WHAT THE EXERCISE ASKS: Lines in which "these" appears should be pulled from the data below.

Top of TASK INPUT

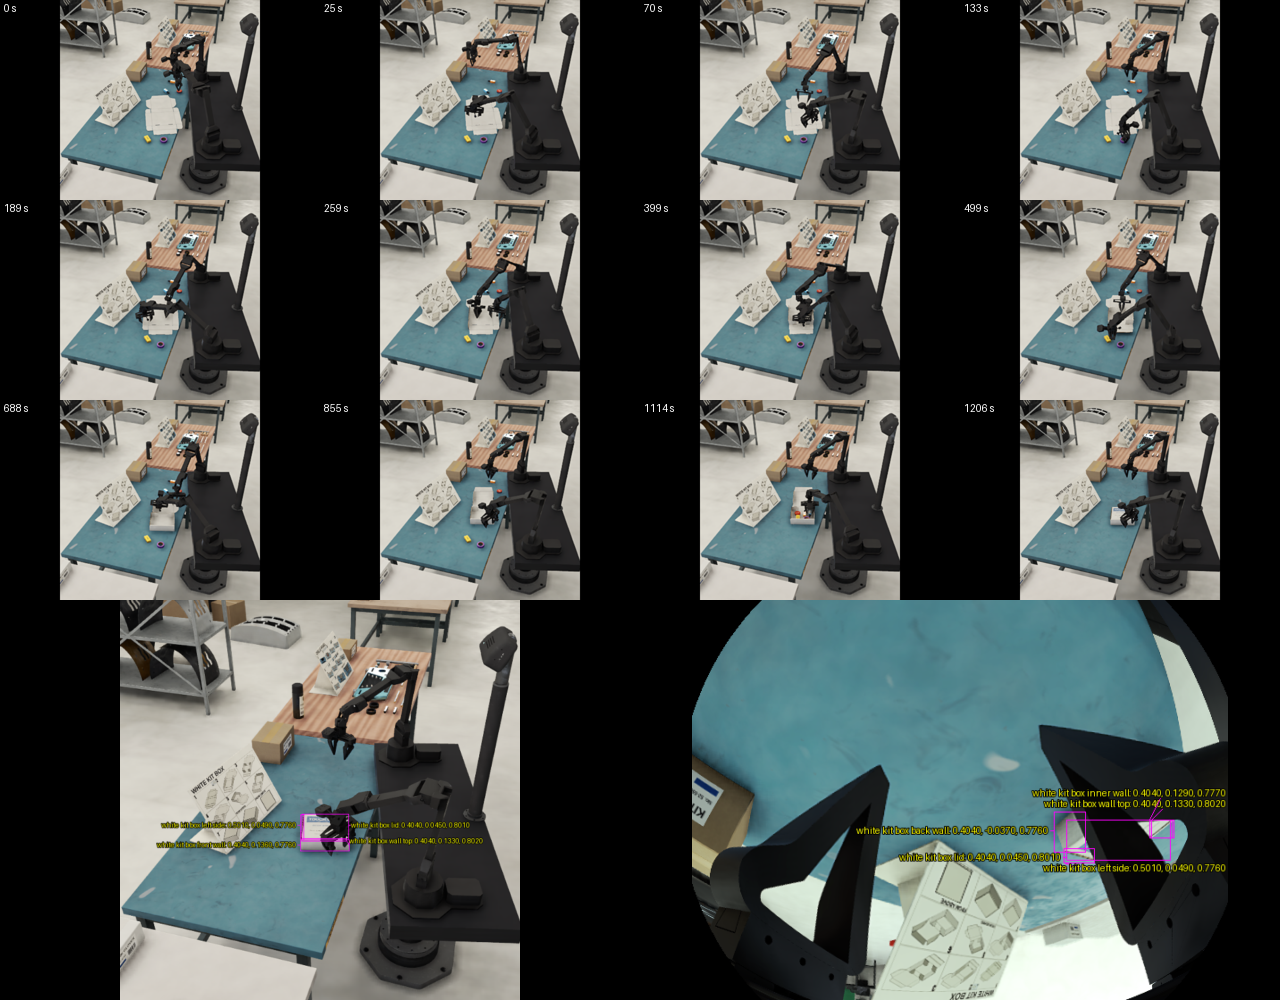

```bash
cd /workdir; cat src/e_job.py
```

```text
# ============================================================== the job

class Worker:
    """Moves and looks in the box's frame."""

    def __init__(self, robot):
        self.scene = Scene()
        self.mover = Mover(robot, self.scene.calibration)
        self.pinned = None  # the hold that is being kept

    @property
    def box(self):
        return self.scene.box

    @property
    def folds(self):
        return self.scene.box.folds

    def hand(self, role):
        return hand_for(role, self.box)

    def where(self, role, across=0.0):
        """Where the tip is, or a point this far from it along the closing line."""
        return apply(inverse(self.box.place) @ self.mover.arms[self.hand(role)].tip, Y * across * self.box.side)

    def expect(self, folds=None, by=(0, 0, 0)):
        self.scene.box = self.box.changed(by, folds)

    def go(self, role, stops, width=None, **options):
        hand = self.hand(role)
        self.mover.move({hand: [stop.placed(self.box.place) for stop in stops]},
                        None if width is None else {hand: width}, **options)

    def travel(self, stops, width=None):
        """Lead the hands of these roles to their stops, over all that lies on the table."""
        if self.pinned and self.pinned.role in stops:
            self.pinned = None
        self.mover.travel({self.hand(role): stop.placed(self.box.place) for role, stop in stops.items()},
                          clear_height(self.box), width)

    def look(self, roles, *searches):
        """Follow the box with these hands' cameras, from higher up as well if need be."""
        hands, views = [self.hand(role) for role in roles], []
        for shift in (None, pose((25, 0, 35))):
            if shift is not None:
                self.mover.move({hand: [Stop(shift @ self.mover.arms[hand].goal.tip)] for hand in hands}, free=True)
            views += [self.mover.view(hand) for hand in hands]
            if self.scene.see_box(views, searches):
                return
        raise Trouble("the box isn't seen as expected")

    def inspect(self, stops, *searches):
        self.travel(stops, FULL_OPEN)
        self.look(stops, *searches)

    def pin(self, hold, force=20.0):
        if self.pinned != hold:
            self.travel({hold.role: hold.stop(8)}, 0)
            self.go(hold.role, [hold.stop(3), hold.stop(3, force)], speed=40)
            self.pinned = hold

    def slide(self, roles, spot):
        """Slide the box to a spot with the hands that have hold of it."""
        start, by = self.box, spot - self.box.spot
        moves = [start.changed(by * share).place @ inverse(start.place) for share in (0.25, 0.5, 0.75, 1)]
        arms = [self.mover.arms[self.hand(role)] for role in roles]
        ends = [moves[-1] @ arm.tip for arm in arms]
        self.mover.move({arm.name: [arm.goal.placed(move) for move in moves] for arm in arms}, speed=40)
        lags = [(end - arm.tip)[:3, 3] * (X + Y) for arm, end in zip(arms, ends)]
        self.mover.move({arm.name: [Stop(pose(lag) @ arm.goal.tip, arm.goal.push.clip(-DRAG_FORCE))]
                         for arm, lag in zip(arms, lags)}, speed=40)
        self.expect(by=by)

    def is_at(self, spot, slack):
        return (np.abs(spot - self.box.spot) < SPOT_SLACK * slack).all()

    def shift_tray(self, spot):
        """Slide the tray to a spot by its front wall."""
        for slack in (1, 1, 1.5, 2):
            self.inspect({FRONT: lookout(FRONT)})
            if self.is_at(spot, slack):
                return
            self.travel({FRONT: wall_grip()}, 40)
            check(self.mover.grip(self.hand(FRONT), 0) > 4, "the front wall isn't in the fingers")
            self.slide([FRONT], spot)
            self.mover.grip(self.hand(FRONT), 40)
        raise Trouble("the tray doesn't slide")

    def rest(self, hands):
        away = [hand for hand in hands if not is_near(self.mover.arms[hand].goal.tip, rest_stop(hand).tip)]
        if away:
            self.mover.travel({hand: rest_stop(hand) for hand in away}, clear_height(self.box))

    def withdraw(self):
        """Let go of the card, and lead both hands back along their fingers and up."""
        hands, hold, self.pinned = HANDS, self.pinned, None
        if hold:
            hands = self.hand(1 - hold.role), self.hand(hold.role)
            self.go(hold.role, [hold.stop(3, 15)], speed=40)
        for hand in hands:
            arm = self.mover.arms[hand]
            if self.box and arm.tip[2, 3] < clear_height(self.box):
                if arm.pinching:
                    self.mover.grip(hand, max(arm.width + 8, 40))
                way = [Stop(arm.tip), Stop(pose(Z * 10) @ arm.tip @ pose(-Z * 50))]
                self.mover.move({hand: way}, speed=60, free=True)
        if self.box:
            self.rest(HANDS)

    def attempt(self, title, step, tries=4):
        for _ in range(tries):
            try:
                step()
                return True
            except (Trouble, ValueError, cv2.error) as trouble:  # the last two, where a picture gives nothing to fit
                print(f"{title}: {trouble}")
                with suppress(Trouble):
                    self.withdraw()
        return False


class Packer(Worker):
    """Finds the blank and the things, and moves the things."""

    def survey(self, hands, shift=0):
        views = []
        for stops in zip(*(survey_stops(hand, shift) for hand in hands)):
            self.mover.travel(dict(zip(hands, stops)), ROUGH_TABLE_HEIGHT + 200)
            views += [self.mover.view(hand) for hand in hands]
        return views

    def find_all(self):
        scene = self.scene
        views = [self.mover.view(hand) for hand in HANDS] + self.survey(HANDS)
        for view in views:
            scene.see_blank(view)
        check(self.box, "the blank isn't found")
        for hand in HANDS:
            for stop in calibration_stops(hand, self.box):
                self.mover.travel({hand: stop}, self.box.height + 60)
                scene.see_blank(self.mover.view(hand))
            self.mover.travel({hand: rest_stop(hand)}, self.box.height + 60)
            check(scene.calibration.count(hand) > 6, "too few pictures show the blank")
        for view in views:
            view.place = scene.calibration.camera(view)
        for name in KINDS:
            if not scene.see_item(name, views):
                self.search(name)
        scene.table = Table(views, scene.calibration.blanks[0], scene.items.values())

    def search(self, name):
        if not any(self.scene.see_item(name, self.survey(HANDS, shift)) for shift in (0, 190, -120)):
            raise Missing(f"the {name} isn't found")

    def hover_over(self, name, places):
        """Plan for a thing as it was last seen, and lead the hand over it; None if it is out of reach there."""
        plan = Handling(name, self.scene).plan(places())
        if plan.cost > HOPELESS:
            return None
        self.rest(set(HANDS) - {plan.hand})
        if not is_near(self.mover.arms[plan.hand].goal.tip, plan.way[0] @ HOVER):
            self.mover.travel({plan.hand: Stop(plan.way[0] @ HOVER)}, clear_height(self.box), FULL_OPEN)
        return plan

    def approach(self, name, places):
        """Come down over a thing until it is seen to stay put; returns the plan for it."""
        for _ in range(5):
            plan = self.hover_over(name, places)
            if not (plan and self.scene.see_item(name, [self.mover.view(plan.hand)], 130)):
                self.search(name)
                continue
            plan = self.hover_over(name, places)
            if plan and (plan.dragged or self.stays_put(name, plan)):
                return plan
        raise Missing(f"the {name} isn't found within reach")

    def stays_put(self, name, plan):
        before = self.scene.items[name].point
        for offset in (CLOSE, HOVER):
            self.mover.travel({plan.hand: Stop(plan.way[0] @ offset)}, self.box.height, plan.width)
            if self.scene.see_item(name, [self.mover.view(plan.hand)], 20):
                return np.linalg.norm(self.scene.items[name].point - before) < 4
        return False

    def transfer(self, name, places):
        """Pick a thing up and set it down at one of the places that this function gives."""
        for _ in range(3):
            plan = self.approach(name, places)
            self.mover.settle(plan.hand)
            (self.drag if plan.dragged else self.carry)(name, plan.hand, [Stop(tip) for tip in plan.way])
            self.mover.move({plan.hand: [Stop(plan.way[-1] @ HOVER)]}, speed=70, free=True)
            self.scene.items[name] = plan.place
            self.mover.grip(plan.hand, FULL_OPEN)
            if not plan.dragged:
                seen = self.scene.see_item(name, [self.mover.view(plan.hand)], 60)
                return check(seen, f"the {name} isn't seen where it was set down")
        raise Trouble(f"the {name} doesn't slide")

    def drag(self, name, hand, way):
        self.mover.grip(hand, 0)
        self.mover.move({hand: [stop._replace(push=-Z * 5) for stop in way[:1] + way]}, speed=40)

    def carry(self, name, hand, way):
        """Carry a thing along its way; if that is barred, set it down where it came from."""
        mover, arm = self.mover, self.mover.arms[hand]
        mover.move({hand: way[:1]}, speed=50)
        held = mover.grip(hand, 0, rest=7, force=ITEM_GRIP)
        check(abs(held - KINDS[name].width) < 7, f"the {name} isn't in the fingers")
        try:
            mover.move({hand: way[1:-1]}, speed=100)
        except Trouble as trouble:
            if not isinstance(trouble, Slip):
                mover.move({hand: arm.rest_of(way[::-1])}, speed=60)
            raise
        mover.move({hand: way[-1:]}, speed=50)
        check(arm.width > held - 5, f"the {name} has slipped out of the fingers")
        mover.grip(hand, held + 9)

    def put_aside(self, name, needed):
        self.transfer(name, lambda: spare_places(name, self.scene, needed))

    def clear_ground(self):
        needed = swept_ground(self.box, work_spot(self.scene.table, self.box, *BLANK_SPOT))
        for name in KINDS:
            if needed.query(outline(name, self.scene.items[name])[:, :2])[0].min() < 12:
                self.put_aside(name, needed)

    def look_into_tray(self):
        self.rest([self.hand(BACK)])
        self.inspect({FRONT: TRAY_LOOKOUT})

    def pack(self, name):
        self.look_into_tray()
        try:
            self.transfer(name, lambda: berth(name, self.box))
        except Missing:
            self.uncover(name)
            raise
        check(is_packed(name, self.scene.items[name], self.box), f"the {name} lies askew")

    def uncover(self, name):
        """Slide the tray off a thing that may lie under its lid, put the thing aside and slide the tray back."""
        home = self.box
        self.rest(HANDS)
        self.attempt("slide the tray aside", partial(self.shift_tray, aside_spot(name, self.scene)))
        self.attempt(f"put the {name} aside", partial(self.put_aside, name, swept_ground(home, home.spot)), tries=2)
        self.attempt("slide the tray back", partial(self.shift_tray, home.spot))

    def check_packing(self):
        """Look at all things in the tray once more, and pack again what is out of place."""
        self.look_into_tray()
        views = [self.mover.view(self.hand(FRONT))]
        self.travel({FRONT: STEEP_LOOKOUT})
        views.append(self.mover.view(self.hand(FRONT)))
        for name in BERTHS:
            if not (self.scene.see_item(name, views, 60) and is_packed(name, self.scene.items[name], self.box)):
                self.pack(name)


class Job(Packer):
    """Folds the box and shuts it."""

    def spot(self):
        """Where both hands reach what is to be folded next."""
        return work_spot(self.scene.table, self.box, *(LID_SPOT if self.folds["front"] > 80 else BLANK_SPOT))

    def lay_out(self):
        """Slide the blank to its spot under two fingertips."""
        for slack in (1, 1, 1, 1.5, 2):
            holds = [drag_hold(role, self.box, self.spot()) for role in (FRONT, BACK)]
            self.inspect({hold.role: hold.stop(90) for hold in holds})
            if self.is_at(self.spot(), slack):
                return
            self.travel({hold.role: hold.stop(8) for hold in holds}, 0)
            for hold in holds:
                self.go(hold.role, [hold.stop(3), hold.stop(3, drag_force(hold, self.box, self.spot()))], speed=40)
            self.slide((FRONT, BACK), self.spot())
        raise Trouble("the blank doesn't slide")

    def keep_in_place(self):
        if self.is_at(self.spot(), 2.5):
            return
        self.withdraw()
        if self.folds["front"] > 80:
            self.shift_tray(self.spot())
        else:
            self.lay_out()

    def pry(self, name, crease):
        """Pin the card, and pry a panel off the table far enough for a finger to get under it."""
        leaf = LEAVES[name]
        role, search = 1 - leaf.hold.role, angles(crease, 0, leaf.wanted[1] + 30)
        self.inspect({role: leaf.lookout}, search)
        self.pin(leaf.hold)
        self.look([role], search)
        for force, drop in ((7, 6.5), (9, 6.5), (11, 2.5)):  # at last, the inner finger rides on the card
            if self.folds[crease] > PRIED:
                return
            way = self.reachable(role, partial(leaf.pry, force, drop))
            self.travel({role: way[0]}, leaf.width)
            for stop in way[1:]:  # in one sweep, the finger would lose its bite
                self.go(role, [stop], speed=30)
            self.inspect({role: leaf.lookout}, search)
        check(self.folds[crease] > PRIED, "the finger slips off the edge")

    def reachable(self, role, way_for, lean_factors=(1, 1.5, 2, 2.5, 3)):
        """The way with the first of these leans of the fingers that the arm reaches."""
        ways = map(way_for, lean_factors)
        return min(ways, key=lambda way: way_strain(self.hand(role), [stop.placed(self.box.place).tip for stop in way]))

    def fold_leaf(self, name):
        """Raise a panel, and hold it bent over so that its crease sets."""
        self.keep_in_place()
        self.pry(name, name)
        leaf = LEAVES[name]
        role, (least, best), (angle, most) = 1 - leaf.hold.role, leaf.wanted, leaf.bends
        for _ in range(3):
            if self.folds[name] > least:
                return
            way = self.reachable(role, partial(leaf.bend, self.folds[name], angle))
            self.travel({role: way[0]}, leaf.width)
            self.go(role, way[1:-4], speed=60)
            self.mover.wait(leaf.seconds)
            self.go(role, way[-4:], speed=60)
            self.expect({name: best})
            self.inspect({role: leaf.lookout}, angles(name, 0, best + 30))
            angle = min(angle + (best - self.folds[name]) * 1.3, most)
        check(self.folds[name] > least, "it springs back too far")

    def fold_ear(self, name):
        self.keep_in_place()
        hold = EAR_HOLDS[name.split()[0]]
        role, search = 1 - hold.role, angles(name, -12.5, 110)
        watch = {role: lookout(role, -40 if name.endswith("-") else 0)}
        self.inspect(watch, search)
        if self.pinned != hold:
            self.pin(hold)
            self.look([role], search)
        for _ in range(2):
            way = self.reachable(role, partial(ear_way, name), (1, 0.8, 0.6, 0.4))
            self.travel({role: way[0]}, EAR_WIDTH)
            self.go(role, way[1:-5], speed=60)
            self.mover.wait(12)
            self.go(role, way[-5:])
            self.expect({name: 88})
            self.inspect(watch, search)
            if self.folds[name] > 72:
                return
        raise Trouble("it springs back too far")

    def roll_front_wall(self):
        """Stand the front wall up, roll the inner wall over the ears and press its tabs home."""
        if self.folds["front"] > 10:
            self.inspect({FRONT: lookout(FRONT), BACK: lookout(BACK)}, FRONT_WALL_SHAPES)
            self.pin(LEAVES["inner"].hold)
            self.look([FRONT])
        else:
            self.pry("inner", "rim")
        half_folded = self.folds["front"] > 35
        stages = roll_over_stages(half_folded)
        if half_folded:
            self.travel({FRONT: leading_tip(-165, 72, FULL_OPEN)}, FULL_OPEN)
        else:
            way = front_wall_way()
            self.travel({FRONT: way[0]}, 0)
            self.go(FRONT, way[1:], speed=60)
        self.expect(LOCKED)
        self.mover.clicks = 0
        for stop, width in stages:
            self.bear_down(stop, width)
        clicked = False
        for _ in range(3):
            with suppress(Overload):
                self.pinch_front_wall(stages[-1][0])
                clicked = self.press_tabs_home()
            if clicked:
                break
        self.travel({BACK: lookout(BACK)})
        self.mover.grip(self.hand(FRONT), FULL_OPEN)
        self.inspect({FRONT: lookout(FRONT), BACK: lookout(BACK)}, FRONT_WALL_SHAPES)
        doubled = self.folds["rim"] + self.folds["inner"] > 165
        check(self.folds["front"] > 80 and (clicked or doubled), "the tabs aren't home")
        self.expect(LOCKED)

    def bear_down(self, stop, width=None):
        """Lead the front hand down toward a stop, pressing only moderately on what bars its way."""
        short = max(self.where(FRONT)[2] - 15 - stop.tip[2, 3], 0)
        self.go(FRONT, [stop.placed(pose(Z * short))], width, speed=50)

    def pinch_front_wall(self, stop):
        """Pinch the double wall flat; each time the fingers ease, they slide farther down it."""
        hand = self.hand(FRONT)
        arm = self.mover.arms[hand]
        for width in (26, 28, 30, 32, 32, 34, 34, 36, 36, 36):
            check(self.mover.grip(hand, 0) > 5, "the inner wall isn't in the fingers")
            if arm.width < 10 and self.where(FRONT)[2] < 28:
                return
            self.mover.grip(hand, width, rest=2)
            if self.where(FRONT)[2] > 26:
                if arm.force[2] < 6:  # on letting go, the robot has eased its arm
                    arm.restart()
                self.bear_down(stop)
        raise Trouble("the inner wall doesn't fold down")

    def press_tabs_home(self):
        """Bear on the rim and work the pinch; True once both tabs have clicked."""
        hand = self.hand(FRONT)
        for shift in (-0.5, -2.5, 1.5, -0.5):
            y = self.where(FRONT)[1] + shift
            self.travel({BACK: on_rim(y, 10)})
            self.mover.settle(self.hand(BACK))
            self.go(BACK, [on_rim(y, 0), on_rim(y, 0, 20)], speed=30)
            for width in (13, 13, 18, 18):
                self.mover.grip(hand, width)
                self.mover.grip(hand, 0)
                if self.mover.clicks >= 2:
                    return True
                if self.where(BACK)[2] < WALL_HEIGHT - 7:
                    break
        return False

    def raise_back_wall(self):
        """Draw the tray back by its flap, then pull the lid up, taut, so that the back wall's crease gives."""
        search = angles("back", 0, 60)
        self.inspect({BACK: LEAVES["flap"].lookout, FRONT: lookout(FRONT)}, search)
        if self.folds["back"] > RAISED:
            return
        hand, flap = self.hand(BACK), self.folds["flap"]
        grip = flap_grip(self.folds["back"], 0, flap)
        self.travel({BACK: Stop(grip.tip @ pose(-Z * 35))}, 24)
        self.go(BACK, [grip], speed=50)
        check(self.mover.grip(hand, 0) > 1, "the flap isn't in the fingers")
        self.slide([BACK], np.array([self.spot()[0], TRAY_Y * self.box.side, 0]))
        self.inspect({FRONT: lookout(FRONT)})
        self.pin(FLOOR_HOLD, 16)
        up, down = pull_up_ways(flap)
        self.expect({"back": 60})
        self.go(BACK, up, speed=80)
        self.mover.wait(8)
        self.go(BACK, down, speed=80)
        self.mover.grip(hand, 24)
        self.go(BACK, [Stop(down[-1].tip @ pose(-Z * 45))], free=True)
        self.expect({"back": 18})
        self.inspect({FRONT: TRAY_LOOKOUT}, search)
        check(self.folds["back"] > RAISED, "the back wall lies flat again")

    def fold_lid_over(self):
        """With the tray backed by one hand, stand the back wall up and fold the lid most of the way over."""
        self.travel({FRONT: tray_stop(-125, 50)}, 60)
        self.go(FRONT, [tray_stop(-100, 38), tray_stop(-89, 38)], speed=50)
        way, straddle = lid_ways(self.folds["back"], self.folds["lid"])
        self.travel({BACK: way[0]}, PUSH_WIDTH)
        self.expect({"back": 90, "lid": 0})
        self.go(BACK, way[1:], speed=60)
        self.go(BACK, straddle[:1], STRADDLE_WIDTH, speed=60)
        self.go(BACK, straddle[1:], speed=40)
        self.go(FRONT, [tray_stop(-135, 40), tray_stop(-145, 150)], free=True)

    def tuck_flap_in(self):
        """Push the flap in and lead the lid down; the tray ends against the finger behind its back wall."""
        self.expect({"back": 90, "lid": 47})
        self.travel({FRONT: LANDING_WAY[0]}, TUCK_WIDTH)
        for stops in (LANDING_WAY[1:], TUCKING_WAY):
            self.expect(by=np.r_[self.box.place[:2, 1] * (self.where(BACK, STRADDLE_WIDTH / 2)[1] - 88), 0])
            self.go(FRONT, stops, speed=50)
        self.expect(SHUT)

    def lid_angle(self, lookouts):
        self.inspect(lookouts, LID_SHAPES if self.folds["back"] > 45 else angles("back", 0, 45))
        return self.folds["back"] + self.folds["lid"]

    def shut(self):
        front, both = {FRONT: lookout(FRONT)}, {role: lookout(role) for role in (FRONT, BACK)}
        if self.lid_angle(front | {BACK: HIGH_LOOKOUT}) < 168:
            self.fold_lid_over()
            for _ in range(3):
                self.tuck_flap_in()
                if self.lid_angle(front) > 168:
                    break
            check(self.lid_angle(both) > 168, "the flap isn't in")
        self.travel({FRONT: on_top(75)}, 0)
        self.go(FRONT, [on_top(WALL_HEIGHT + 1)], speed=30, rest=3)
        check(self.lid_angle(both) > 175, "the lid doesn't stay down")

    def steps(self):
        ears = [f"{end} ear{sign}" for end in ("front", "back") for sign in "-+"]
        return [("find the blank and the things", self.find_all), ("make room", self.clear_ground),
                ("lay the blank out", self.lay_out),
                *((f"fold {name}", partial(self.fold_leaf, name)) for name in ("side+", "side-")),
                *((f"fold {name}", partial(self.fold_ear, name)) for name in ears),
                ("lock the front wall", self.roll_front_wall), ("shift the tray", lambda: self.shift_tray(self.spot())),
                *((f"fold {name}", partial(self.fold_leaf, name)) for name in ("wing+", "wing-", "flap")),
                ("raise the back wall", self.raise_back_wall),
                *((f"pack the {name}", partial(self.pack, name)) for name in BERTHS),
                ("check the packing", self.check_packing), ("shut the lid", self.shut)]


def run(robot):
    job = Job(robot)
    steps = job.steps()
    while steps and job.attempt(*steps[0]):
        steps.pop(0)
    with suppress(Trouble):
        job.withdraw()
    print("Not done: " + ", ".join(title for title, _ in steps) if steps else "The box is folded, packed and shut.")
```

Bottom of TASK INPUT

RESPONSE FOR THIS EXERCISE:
        """Lead the hands of these roles to their stops, over all that lies on the table."""
        """Follow the box with these hands' cameras, from higher up as well if need be."""
        """The way with the first of these leans of the fingers that the arm reaches."""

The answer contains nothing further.